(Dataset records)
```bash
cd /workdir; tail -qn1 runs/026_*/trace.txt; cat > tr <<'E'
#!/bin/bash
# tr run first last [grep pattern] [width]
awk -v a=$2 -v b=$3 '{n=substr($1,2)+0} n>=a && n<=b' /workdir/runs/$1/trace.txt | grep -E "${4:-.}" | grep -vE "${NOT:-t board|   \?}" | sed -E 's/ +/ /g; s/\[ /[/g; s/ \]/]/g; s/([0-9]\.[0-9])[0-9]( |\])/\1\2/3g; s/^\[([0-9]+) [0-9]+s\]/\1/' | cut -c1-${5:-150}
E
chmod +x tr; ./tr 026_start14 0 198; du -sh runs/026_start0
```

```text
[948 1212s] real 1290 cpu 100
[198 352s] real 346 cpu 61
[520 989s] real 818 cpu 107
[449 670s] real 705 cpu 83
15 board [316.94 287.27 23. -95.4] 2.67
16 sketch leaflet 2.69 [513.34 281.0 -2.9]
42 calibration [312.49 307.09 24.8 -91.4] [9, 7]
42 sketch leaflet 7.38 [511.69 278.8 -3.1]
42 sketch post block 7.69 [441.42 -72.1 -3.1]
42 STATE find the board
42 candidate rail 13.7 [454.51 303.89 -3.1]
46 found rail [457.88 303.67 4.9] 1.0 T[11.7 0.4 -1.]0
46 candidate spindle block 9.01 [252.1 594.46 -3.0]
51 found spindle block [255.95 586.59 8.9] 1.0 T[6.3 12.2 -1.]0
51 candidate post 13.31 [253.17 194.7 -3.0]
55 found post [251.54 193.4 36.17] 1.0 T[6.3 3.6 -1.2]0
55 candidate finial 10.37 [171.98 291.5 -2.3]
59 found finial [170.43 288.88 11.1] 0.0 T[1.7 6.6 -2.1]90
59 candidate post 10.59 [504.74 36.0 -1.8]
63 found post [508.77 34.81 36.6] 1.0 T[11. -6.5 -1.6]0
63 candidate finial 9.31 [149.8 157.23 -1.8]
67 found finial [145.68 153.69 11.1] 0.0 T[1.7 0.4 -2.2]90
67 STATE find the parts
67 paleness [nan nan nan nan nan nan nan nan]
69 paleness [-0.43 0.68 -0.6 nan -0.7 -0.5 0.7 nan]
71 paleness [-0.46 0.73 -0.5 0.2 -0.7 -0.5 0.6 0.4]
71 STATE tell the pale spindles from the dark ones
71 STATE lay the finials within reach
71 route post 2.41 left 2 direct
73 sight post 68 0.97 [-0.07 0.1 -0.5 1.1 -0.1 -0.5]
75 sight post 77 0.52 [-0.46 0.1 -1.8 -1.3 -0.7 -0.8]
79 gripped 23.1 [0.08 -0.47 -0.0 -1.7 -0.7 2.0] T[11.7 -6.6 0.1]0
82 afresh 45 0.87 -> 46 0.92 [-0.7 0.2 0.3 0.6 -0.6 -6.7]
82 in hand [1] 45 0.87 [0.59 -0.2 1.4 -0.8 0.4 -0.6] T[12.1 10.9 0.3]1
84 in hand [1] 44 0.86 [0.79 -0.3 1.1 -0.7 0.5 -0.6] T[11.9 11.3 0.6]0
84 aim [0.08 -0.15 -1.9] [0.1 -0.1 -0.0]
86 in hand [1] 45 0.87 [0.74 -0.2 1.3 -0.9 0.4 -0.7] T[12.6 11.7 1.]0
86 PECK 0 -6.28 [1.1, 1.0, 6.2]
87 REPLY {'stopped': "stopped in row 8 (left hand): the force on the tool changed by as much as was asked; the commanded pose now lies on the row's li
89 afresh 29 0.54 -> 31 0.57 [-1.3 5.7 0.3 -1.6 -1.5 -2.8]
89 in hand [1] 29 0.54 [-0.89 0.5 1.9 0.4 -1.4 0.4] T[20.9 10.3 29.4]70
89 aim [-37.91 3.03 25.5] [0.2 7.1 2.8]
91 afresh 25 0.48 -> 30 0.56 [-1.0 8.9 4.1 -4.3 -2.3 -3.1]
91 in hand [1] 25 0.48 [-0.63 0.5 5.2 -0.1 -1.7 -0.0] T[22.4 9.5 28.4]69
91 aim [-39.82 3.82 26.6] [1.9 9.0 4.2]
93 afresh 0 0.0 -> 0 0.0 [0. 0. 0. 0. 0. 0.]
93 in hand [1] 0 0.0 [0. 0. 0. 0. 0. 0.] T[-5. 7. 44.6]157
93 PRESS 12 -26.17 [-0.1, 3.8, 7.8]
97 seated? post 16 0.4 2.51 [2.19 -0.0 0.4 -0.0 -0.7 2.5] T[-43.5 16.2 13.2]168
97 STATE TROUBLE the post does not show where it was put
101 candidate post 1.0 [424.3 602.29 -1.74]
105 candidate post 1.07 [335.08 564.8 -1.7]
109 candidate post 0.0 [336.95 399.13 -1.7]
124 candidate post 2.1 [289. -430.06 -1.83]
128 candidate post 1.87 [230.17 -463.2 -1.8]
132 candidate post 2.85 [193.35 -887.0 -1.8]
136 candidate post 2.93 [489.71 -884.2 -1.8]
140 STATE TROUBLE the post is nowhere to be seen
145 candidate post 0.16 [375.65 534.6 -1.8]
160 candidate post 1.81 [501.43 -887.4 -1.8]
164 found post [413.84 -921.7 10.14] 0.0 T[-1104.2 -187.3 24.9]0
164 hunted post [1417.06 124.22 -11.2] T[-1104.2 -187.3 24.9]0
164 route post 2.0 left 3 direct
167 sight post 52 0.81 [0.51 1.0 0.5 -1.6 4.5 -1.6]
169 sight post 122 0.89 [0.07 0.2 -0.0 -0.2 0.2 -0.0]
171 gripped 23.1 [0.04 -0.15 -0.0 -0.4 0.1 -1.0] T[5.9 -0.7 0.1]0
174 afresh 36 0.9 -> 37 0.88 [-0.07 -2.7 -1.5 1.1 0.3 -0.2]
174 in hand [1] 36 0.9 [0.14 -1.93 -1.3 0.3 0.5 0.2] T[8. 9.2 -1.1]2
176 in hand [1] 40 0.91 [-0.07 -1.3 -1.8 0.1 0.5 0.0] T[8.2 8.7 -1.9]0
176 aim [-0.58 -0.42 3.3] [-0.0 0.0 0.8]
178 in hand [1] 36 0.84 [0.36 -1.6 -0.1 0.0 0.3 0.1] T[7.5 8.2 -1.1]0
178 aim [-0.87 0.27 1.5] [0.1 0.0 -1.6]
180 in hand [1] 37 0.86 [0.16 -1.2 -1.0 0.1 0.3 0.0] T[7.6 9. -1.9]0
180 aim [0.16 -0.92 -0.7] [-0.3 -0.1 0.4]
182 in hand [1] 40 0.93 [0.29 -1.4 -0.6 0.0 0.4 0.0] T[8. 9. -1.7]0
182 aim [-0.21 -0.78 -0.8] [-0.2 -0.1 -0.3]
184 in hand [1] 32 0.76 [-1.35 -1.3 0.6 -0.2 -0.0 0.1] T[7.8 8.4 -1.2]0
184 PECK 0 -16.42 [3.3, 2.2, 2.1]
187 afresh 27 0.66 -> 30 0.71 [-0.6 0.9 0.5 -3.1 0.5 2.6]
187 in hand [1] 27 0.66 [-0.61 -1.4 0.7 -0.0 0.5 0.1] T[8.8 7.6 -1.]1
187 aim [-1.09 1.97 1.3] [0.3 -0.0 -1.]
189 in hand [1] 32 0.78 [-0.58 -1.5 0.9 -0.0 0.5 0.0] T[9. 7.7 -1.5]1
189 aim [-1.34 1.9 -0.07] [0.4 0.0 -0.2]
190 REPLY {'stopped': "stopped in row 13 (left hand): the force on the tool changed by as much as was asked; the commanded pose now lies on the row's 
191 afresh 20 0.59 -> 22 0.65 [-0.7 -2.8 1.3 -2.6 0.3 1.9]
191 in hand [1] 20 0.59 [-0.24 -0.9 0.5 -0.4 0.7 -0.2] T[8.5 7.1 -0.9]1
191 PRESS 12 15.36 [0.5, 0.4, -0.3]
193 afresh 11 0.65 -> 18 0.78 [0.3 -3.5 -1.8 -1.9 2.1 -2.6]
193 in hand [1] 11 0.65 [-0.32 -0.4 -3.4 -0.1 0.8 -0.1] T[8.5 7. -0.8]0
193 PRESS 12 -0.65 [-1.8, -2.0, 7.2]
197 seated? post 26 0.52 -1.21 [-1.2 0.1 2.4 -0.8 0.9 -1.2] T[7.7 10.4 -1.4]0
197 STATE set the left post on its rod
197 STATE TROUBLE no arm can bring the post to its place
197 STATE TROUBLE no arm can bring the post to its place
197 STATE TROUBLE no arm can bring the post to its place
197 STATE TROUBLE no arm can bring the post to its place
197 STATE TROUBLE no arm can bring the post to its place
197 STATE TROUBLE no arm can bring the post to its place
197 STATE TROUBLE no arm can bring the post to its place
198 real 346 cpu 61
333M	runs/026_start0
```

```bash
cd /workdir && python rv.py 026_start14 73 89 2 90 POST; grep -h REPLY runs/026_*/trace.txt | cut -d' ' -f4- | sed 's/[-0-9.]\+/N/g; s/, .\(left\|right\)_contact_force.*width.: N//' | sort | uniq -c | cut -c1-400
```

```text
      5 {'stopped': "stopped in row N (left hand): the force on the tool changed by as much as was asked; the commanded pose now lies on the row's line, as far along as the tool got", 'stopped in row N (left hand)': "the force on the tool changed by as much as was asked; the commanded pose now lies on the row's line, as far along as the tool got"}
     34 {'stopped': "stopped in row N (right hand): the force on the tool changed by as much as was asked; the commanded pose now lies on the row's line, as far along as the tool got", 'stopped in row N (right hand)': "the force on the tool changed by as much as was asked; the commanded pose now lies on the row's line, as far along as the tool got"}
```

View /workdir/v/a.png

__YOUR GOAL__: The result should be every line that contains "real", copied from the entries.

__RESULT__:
[948 1212s] real 1290 cpu 100
[198 352s] real 346 cpu 61
[520 989s] real 818 cpu 107
[449 670s] real 705 cpu 83
198 real 346 cpu 61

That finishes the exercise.